The most expensive real estate is to be found in areas of limited supply; as Mark Twain once quipped, when asked what asset one should invest in, he replied, ‘Buy land, they’re not making it anymore.’ Mega cities are a good example of this phenomenon. They are a sign of progress. As Ian Stewart of Deloittes put it in this week’s Monday Briefing - How distance survived the communication revolution:

"In 2014, for the first time, more of the world’s population, some 54%, lived in urban than rural areas. The UN forecasts this will rise to 66% by 2050. Businesses remain wedded to city locations. More of the UK’s top companies are headquartered in London than a generation ago. The lead that so-called mega cities, those with populations in excess of 10 million, such as Tokyo and Delhi, have over the rest of the country has increased. Proximity matters, and for good reasons. Cities offer business a valuable shared pool of resources, particularly labour and infrastructure. Bringing large numbers of people and businesses together increase the chances of matching the right person with the right job. The scale of cities improves matching in other areas, from restaurants to education and the choice of a partner. Scale, in terms of the number of businesses, tend to stimulate competition and productivity. Nor has technology fulfilled its promise to work equally well everywhere. By and large, technology tends to work better in urban areas than the country. Urbanisation facilitates learning and the diffusion of knowledge, two vital processes for the modern economy. Workers in cities can more easily change jobs without changing homes, enabling the transfer of ideas across businesses. On-line learning has supplemented, but shows few signs of usurping the classroom, lecture theatre or face to face contact. Despite the collapsing cost of communication, competition for entry to the best schools and universities has intensified in the last three decades. For all the transformative effects of the communication revolution the lead that cities have over the rest of the country seems to be widening. The LSE reports that in the UK workers in urban areas earn 8% more than those elsewhere; in London the premium is 24%. Buoyant property prices in major cities underscore the gap."

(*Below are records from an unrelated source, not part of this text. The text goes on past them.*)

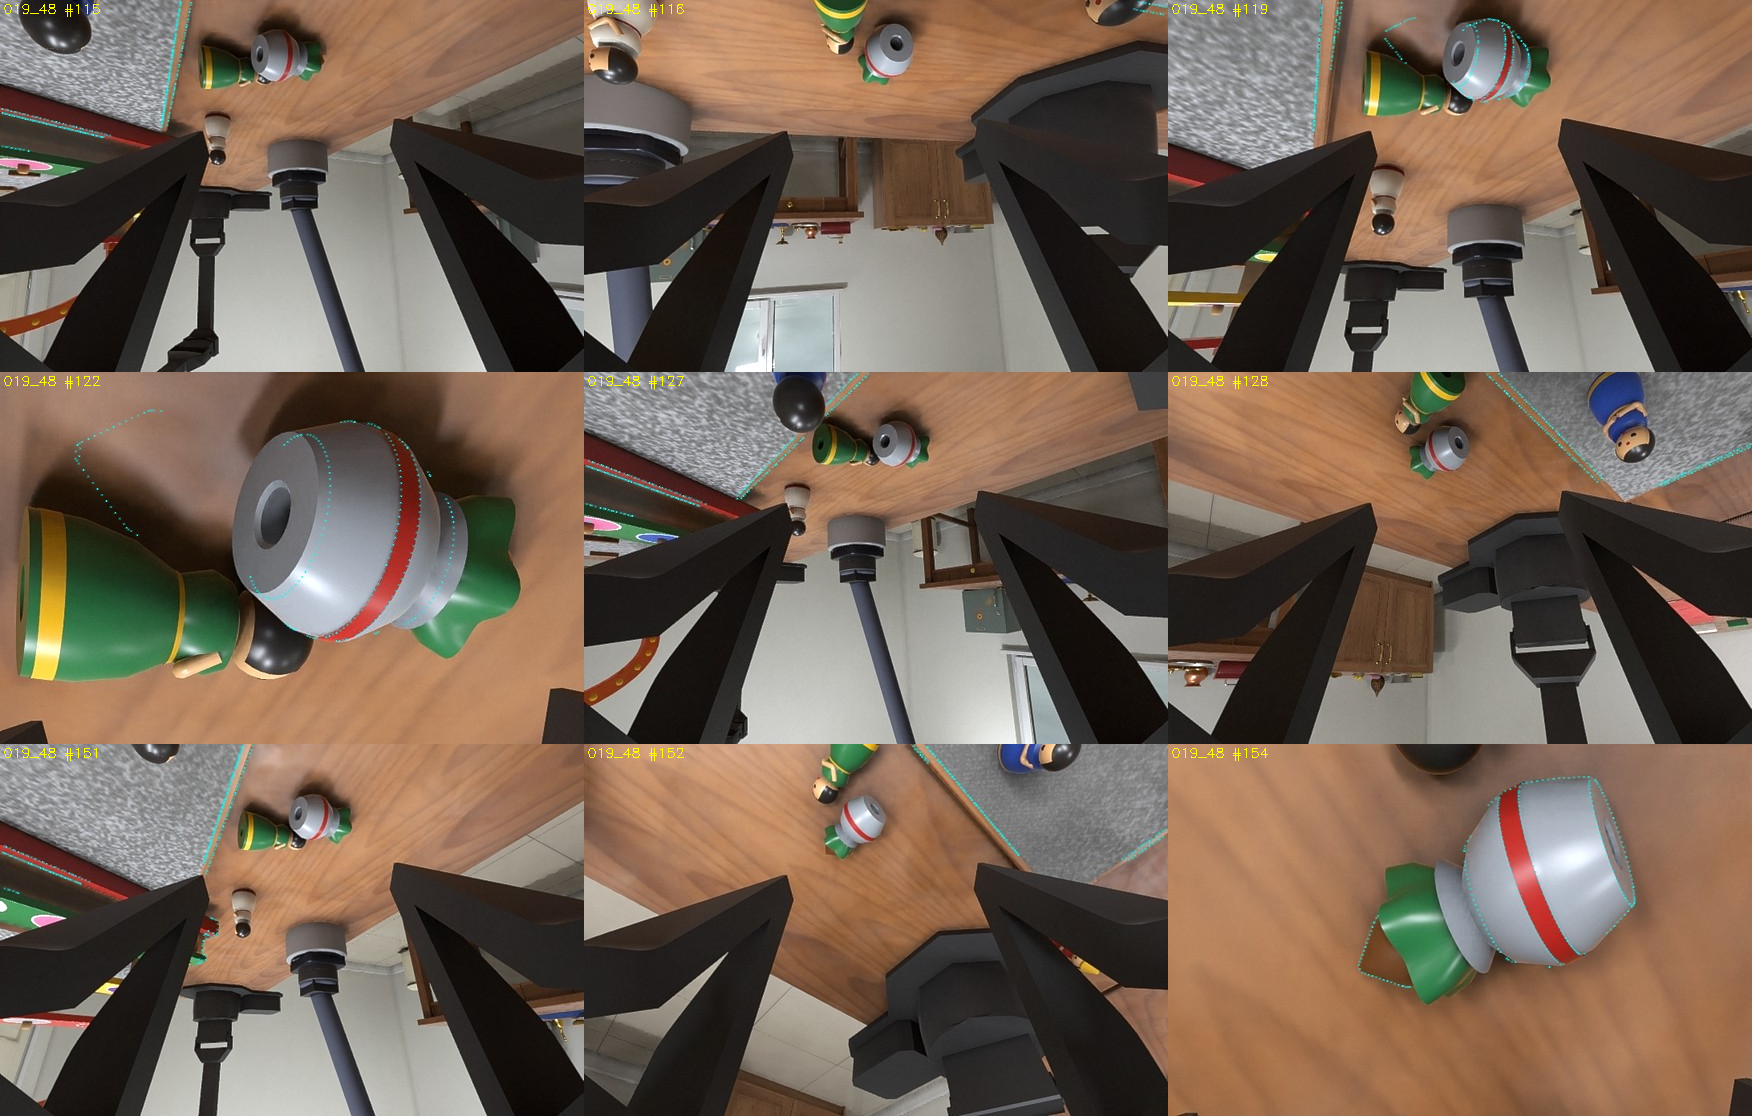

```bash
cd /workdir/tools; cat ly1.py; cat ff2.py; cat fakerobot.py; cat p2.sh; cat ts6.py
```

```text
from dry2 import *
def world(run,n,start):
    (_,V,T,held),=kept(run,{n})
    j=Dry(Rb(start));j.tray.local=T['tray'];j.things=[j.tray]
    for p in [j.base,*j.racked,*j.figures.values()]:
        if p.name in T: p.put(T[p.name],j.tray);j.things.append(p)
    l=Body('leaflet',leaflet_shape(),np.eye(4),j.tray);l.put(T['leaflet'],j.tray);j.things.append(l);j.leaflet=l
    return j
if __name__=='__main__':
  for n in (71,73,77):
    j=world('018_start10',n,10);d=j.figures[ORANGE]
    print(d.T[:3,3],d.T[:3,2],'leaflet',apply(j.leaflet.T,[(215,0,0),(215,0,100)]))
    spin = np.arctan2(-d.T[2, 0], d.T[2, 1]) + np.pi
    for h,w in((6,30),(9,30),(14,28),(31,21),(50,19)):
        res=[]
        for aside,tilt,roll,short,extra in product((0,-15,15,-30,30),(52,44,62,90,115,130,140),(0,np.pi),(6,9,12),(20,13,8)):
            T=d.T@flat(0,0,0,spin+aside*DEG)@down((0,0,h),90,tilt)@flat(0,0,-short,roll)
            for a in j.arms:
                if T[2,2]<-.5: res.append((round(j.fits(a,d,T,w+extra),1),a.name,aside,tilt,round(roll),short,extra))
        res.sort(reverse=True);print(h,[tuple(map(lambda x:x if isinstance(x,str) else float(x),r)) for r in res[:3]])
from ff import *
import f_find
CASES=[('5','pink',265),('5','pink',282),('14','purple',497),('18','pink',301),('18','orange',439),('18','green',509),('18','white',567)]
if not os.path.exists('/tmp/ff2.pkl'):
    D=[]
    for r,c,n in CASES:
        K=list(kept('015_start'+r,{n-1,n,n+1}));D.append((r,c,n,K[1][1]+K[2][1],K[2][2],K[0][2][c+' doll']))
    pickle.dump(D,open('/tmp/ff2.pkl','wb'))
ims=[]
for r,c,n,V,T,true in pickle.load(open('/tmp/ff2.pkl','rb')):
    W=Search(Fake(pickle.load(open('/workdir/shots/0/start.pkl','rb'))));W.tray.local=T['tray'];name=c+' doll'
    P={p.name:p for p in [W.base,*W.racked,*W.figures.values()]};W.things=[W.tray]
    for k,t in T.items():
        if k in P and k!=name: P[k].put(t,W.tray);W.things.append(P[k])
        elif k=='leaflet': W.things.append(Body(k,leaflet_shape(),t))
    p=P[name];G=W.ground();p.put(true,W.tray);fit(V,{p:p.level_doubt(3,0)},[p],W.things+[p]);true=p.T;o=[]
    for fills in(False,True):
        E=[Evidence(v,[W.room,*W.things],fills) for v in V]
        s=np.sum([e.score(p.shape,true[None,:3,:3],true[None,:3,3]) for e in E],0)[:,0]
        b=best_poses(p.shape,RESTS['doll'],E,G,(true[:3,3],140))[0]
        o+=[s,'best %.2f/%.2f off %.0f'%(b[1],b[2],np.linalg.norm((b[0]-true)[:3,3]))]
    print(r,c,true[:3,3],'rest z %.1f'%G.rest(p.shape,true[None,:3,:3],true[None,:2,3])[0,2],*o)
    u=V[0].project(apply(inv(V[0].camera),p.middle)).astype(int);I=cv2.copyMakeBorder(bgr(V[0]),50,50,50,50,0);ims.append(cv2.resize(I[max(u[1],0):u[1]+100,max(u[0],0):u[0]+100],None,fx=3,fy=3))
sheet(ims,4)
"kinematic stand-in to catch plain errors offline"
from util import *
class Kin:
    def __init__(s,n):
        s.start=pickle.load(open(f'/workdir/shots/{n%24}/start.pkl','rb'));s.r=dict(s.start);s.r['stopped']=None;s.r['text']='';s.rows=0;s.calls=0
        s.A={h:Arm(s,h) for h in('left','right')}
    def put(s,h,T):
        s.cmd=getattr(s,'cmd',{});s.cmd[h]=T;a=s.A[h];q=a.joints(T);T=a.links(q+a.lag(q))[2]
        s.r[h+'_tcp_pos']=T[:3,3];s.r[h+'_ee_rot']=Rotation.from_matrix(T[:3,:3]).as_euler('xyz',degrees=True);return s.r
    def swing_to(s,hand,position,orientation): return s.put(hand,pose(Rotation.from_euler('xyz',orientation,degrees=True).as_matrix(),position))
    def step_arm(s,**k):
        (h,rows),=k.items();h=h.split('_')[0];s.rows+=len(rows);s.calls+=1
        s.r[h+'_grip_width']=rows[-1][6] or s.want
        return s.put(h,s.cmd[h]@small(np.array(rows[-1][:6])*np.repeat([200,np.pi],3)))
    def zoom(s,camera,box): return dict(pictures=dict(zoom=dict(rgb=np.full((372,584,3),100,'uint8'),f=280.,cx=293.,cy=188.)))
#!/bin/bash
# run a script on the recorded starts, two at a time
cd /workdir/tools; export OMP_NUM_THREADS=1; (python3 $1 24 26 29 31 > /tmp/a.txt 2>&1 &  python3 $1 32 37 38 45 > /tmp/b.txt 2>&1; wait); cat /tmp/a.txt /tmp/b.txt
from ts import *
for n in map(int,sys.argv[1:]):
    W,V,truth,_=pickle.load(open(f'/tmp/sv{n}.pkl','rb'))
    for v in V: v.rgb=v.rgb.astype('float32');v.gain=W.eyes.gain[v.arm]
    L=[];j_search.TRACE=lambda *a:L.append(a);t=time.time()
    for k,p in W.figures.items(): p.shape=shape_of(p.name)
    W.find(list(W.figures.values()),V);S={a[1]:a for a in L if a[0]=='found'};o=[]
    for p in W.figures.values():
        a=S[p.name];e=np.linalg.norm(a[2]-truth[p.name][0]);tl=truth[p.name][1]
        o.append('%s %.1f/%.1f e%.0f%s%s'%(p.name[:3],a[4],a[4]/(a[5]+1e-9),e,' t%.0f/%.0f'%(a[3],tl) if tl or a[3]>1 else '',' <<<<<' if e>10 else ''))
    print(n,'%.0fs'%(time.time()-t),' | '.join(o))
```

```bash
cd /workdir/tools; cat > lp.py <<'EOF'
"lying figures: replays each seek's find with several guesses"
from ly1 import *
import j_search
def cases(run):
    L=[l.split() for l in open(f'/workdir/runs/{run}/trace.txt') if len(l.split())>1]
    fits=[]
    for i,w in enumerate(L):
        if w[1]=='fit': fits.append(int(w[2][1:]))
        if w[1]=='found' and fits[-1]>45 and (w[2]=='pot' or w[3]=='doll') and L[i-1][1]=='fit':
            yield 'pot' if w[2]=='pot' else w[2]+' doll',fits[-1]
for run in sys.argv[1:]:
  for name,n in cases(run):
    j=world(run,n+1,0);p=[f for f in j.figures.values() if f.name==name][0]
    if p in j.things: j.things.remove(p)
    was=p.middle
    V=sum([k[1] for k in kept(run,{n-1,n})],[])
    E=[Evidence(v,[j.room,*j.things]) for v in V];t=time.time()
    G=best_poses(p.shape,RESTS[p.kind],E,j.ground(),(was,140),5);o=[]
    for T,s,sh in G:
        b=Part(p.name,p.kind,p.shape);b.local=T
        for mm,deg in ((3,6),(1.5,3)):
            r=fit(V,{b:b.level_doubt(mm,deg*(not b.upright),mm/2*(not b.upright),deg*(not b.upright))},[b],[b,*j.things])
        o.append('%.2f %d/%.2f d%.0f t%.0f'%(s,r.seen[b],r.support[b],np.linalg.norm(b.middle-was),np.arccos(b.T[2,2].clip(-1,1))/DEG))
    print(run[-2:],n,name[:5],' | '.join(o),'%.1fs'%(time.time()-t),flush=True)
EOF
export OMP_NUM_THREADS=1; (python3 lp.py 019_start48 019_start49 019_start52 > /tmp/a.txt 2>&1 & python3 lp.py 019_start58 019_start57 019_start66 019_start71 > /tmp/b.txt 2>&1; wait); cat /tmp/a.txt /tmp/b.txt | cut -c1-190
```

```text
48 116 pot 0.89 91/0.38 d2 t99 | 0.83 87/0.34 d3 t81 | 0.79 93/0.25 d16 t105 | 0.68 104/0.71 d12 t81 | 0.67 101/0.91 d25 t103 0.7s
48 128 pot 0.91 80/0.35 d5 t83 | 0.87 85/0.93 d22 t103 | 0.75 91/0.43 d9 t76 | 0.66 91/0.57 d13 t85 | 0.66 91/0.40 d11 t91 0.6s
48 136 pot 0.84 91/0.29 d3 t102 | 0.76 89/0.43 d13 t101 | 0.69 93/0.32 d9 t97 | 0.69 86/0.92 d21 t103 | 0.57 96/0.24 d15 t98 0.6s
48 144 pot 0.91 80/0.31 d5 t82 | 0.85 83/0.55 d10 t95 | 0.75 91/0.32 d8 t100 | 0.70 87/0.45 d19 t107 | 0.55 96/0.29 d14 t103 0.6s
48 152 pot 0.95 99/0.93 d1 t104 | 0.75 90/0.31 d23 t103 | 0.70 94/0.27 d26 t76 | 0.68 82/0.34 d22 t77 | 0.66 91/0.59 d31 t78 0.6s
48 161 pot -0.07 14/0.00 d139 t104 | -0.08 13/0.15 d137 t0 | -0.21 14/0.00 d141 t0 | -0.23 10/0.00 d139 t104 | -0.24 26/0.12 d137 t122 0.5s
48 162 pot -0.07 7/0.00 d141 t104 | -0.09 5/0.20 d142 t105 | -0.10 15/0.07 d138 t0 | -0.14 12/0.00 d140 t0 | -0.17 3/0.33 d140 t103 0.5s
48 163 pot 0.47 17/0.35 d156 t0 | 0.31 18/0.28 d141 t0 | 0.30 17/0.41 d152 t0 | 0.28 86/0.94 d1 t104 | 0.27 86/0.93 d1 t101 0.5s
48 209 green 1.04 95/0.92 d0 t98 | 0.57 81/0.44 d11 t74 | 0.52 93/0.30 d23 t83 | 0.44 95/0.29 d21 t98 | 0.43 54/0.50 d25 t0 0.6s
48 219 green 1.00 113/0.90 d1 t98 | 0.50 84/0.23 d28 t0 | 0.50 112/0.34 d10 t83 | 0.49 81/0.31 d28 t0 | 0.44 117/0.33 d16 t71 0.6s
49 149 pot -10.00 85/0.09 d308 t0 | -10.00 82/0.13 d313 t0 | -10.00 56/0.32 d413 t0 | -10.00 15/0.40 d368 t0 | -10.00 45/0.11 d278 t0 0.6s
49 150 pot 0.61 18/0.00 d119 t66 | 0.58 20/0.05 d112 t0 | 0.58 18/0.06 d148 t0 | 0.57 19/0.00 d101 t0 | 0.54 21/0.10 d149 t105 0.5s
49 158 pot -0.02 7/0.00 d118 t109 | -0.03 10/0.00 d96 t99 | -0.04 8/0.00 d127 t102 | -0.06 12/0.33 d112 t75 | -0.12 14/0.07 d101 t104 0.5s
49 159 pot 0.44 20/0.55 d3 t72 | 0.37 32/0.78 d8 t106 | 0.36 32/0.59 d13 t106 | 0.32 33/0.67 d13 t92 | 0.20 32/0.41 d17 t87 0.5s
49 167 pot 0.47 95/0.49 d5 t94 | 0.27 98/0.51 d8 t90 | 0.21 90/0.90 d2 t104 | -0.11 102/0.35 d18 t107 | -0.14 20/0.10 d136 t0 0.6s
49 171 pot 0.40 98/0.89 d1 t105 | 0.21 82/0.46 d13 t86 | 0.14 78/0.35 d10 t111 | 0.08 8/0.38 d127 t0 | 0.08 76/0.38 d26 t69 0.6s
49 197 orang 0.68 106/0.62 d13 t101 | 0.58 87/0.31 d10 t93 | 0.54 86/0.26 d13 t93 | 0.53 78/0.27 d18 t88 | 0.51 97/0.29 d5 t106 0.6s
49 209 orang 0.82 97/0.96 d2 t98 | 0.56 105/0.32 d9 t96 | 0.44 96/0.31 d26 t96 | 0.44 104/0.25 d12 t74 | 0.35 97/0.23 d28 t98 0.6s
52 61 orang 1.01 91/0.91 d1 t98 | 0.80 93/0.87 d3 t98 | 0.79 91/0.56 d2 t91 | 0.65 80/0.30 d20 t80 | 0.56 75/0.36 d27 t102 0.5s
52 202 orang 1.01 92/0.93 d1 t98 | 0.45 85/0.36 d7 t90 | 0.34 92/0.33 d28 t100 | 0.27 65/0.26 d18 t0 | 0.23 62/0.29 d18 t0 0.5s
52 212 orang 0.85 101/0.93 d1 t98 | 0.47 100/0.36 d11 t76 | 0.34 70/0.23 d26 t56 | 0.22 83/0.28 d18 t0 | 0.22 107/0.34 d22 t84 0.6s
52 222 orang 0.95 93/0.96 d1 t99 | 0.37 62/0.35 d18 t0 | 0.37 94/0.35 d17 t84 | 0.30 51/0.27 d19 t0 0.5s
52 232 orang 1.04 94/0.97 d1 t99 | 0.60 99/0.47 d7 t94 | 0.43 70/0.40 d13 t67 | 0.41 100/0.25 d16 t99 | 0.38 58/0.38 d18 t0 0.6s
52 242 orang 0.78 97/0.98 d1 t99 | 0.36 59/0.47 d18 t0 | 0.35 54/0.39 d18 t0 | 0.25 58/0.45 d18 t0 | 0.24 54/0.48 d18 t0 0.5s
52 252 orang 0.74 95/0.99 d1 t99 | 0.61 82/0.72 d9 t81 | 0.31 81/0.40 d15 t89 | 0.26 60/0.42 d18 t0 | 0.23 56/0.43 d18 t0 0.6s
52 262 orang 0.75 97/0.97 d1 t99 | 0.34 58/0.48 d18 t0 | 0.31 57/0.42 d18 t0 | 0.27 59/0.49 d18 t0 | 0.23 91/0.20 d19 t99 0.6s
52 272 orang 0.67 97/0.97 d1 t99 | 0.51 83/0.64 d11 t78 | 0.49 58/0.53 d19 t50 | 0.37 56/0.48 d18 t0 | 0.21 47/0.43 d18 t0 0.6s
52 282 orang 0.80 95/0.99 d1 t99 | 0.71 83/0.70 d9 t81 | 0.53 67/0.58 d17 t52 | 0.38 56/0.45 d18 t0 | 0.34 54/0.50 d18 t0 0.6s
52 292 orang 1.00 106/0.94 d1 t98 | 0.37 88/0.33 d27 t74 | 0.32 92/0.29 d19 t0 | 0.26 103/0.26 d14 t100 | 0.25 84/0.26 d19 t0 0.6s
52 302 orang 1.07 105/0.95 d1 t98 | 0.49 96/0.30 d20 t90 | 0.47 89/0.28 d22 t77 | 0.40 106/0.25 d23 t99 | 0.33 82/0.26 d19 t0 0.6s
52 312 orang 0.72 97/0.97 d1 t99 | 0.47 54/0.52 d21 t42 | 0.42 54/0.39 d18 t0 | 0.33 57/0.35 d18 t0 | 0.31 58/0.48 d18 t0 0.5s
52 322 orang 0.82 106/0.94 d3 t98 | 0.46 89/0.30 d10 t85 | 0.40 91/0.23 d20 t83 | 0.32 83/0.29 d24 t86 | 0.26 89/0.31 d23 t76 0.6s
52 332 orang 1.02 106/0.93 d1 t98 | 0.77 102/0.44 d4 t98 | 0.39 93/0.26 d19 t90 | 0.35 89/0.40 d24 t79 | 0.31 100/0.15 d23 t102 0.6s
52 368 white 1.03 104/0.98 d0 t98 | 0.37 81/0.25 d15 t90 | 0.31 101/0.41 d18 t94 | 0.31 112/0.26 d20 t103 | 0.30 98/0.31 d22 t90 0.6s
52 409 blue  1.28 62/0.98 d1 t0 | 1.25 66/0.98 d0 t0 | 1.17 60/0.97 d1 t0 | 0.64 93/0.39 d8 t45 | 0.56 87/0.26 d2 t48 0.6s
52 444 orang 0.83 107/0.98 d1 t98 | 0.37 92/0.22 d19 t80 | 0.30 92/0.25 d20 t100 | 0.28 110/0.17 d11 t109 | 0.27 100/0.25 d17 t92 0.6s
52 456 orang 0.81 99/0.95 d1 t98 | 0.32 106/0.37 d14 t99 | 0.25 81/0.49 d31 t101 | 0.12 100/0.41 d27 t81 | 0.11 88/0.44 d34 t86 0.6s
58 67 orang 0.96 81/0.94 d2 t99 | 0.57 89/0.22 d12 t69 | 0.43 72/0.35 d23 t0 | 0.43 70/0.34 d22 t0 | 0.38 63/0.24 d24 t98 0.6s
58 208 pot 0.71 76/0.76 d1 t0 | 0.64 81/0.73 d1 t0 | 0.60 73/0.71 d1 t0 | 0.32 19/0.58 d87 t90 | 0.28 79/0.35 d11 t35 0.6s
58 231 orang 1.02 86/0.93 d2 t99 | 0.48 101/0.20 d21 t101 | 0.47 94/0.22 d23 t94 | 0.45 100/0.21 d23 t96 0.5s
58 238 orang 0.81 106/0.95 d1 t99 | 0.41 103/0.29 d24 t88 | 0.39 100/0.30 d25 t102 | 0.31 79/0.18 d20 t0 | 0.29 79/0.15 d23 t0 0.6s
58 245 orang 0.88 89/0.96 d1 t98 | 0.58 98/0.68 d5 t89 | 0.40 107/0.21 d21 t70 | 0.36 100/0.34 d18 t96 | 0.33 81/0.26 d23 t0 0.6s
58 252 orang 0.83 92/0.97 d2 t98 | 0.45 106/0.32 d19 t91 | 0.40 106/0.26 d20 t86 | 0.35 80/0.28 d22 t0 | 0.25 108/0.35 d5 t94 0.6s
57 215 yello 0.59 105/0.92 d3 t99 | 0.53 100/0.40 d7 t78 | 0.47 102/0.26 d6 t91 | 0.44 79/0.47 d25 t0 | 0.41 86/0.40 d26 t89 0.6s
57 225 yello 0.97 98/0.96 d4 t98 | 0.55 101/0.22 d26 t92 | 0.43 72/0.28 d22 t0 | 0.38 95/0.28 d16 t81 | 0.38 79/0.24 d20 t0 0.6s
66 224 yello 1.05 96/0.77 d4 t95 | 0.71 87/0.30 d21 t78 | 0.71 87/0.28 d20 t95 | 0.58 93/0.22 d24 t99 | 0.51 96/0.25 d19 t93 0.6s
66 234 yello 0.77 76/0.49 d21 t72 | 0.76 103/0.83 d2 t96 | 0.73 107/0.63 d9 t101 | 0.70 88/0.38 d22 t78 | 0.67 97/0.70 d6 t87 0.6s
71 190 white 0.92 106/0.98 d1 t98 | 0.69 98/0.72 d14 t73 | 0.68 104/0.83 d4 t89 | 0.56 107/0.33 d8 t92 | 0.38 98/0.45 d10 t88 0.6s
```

The world’s mega-cities have seen the highest house price inflation but at the national level the momentum of house price increases has begun to slow as prices approach the 2008 highs once more. The chart below, care of the IMF, shows the strength of momentum still increasing in Q2 2017:

Source: IMF

By Q3 2017 Global Property Guide analysis suggested a sea-change had begun:

"During the year to the third quarter of 2017: House prices rose in 24 out of the 46 world's housing markets which have so far published housing statistics, using inflation-adjusted figures. The more upbeat nominal figures, more familiar to the public, showed house price rises in 38 countries, and declines in 8 countries. Upwards price momentum is weakening. Europe, Canada, Hong Kong, and Macau continue to experience strong price rises. But most of the Middle East, Latin America, New Zealand and some parts of Asia are experiencing either house price falls - or a sharp deceleration of house price rises. The five strongest housing markets in our global house price survey for the third quarter of 2017 were: Iceland (+18.76%), Hong Kong (+13.14%), Macau (+10.53%), Canada (+9.69%), and Romania (+9.36%). The biggest y-o-y house-price declines were in Egypt (-8.68%), Kiev, Ukraine (-6.81%), Russia (-6.69%), Mongolia (-5.7%), and Qatar (-2.85%)."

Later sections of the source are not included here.